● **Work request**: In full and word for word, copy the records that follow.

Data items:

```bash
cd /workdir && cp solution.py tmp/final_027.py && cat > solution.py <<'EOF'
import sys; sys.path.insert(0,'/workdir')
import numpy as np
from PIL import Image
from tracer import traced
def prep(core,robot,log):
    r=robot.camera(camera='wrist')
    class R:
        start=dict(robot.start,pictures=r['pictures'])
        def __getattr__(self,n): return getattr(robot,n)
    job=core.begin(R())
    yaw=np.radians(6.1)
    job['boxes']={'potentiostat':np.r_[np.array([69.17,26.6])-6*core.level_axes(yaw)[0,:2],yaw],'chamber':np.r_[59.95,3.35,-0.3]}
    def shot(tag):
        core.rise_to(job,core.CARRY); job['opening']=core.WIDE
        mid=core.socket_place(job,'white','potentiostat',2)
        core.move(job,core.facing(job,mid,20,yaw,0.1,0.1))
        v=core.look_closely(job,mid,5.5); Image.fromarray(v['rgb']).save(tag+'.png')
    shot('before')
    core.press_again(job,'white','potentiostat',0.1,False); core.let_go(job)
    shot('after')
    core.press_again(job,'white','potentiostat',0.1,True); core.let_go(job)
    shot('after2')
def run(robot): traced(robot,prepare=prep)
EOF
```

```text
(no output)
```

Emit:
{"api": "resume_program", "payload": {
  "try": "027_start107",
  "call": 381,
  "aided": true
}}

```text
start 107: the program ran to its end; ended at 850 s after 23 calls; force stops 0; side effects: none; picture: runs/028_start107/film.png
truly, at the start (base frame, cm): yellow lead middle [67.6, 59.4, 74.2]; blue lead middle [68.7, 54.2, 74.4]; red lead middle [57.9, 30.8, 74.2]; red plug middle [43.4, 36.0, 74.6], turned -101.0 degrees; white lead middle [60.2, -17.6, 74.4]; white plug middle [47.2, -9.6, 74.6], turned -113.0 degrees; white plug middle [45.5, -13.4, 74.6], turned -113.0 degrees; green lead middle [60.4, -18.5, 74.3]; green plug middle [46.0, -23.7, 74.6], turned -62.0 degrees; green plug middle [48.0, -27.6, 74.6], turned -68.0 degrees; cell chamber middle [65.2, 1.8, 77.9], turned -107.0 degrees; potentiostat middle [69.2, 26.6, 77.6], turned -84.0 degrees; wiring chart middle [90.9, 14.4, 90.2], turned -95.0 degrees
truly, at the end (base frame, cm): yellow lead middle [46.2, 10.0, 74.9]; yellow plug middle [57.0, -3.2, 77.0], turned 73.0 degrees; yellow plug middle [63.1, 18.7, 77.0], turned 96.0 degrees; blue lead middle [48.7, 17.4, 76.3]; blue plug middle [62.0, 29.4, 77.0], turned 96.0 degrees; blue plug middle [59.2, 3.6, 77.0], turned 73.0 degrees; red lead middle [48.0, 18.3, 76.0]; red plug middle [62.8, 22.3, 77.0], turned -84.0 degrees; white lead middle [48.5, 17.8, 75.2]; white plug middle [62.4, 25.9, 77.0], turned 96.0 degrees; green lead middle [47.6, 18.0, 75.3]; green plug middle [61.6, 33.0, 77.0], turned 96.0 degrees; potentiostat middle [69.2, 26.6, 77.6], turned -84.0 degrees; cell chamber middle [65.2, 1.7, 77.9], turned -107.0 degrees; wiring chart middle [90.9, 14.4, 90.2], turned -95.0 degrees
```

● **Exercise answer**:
```bash
cd /workdir && cp solution.py tmp/final_027.py && cat > solution.py <<'EOF'
import sys; sys.path.insert(0,'/workdir')
import numpy as np
from PIL import Image
from tracer import traced
def prep(core,robot,log):
    r=robot.camera(camera='wrist')
    class R:
        start=dict(robot.start,pictures=r['pictures'])
        def __getattr__(self,n): return getattr(robot,n)
    job=core.begin(R())
    yaw=np.radians(6.1)
    job['boxes']={'potentiostat':np.r_[np.array([69.17,26.6])-6*core.level_axes(yaw)[0,:2],yaw],'chamber':np.r_[59.95,3.35,-0.3]}
    def shot(tag):
        core.rise_to(job,core.CARRY); job['opening']=core.WIDE
        mid=core.socket_place(job,'white','potentiostat',2)
        core.move(job,core.facing(job,mid,20,yaw,0.1,0.1))
        v=core.look_closely(job,mid,5.5); Image.fromarray(v['rgb']).save(tag+'.png')
    shot('before')
    core.press_again(job,'white','potentiostat',0.1,False); core.let_go(job)
    shot('after')
    core.press_again(job,'white','potentiostat',0.1,True); core.let_go(job)
    shot('after2')
def run(robot): traced(robot,prepare=prep)
EOF
```

```text
(no output)
```

Emit:
{"api": "resume_program", "payload": {
  "try": "027_start107",
  "call": 381,
  "aided": true
}}

```text
start 107: the program ran to its end; ended at 850 s after 23 calls; force stops 0; side effects: none; picture: runs/028_start107/film.png
truly, at the start (base frame, cm): yellow lead middle [67.6, 59.4, 74.2]; blue lead middle [68.7, 54.2, 74.4]; red lead middle [57.9, 30.8, 74.2]; red plug middle [43.4, 36.0, 74.6], turned -101.0 degrees; white lead middle [60.2, -17.6, 74.4]; white plug middle [47.2, -9.6, 74.6], turned -113.0 degrees; white plug middle [45.5, -13.4, 74.6], turned -113.0 degrees; green lead middle [60.4, -18.5, 74.3]; green plug middle [46.0, -23.7, 74.6], turned -62.0 degrees; green plug middle [48.0, -27.6, 74.6], turned -68.0 degrees; cell chamber middle [65.2, 1.8, 77.9], turned -107.0 degrees; potentiostat middle [69.2, 26.6, 77.6], turned -84.0 degrees; wiring chart middle [90.9, 14.4, 90.2], turned -95.0 degrees
truly, at the end (base frame, cm): yellow lead middle [46.2, 10.0, 74.9]; yellow plug middle [57.0, -3.2, 77.0], turned 73.0 degrees; yellow plug middle [63.1, 18.7, 77.0], turned 96.0 degrees; blue lead middle [48.7, 17.4, 76.3]; blue plug middle [62.0, 29.4, 77.0], turned 96.0 degrees; blue plug middle [59.2, 3.6, 77.0], turned 73.0 degrees; red lead middle [48.0, 18.3, 76.0]; red plug middle [62.8, 22.3, 77.0], turned -84.0 degrees; white lead middle [48.5, 17.8, 75.2]; white plug middle [62.4, 25.9, 77.0], turned 96.0 degrees; green lead middle [47.6, 18.0, 75.3]; green plug middle [61.6, 33.0, 77.0], turned 96.0 degrees; potentiostat middle [69.2, 26.6, 77.6], turned -84.0 degrees; cell chamber middle [65.2, 1.7, 77.9], turned -107.0 degrees; wiring chart middle [90.9, 14.4, 90.2], turned -95.0 degrees
```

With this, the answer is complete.